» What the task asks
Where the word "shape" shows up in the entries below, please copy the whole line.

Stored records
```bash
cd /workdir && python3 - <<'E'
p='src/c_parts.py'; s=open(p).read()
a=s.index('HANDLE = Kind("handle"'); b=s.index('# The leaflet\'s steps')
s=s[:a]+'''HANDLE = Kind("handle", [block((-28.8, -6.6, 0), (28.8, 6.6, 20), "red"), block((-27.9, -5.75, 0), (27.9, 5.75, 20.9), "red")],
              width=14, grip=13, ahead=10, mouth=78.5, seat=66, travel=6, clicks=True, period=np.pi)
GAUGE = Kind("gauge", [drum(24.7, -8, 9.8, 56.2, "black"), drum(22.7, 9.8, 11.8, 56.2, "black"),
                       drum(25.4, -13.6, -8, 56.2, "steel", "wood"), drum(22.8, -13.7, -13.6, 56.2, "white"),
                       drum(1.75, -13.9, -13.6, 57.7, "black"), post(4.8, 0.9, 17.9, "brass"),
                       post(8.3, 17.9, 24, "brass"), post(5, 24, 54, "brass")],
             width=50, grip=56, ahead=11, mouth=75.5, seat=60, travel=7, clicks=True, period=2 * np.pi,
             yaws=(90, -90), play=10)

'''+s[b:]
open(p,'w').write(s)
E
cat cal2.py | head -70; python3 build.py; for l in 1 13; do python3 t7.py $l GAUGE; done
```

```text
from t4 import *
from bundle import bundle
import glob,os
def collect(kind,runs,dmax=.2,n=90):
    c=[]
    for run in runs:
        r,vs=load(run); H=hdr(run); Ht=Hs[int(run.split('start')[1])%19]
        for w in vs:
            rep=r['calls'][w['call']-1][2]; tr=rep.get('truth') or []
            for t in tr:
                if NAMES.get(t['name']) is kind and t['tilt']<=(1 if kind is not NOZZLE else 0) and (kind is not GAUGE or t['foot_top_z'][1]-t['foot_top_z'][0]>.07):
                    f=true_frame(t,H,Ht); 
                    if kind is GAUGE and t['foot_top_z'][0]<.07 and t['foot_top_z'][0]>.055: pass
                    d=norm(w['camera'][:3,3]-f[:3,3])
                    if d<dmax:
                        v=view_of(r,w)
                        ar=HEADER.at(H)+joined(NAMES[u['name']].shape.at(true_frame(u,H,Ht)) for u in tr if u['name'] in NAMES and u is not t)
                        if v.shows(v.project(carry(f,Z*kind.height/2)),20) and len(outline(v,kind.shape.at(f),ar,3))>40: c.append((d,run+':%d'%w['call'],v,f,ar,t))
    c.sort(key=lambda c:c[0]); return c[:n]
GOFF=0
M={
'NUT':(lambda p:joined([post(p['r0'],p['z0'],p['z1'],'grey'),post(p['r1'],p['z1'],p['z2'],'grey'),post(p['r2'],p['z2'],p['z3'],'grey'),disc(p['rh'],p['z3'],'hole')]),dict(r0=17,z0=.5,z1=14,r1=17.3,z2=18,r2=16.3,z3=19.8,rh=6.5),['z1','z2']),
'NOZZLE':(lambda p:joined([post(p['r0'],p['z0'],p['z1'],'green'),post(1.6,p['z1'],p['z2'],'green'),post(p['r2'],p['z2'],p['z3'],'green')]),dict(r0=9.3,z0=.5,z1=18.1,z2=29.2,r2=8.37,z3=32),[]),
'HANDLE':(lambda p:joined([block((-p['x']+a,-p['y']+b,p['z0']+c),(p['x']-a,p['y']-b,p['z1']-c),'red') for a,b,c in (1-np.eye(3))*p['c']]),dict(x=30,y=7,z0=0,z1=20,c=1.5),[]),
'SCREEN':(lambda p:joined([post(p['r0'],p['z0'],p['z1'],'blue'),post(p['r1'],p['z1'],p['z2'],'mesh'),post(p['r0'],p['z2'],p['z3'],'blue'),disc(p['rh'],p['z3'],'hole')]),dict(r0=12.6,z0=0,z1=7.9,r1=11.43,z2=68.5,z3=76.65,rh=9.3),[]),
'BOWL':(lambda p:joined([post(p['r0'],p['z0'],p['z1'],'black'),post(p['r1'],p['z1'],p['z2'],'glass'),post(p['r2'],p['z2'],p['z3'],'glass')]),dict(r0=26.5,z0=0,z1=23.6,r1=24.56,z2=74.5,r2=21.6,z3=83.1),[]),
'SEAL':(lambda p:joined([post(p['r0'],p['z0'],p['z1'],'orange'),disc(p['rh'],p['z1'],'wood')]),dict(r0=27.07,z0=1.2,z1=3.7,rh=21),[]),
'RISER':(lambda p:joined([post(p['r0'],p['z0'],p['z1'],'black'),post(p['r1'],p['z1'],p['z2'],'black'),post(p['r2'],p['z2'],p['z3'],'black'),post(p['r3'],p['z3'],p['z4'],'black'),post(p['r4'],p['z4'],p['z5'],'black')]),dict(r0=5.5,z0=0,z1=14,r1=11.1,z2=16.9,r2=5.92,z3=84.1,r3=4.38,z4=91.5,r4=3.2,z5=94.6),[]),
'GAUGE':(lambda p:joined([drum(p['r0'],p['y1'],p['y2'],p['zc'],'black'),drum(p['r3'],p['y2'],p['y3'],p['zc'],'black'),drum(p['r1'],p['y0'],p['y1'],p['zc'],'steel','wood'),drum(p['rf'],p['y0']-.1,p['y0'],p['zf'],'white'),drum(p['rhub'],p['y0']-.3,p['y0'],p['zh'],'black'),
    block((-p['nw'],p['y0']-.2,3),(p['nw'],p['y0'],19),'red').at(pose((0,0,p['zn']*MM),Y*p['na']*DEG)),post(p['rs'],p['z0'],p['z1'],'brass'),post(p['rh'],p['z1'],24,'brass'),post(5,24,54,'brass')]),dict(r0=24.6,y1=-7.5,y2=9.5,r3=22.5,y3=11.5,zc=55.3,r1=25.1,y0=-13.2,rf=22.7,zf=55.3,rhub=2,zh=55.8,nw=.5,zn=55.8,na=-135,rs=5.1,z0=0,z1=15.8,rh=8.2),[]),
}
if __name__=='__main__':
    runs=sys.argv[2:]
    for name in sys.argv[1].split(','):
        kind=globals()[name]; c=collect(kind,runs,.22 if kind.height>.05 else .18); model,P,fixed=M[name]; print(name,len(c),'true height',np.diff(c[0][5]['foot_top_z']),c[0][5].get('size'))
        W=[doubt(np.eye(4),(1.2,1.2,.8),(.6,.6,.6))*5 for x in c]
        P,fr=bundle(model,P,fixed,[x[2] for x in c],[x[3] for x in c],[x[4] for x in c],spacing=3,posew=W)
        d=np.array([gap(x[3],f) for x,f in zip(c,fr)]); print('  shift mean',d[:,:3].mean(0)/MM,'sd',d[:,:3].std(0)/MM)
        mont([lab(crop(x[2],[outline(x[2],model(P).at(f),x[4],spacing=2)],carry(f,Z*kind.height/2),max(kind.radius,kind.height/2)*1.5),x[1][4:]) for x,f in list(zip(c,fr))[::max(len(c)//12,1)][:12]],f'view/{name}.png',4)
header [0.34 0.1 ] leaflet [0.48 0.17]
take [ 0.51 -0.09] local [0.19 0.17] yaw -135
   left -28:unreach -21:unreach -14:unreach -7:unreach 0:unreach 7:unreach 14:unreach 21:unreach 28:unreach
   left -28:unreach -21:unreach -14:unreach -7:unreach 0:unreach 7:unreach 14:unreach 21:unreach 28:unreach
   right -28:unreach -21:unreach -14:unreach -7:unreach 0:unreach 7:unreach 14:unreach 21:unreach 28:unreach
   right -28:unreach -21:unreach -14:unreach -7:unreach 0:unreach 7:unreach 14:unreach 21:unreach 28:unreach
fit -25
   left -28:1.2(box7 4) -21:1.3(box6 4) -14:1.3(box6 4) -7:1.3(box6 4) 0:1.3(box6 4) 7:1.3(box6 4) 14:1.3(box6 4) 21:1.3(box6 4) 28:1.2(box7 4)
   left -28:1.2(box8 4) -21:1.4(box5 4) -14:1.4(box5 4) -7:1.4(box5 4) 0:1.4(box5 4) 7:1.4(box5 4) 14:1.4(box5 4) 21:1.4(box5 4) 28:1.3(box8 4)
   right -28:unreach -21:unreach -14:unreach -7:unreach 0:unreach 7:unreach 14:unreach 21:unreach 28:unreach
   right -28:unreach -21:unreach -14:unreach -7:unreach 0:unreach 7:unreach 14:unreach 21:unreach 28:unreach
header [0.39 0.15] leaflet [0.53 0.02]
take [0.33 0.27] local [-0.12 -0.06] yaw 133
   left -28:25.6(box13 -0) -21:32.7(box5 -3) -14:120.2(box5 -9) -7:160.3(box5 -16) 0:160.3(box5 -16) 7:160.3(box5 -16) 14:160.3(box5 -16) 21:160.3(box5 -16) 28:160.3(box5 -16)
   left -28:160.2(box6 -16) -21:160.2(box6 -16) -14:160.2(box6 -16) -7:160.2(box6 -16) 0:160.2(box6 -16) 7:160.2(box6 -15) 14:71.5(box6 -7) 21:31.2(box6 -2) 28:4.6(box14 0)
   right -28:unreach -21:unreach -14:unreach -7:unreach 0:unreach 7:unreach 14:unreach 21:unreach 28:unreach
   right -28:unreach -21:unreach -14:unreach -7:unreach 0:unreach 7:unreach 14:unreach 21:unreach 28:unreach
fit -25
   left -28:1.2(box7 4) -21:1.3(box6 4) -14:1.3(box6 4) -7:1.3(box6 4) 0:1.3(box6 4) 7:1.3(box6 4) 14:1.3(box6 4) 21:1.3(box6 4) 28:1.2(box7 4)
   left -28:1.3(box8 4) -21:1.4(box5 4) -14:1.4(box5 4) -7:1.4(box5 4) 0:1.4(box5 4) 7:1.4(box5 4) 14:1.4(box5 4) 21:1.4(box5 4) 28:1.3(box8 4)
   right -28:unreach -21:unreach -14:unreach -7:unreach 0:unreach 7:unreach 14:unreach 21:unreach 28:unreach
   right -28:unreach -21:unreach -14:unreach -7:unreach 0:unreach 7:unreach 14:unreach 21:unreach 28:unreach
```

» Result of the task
                        ar=HEADER.at(H)+joined(NAMES[u['name']].shape.at(true_frame(u,H,Ht)) for u in tr if u['name'] in NAMES and u is not t)
                        if v.shows(v.project(carry(f,Z*kind.height/2)),20) and len(outline(v,kind.shape.at(f),ar,3))>40: c.append((d,run+':%d'%w['call'],v,f,ar,t))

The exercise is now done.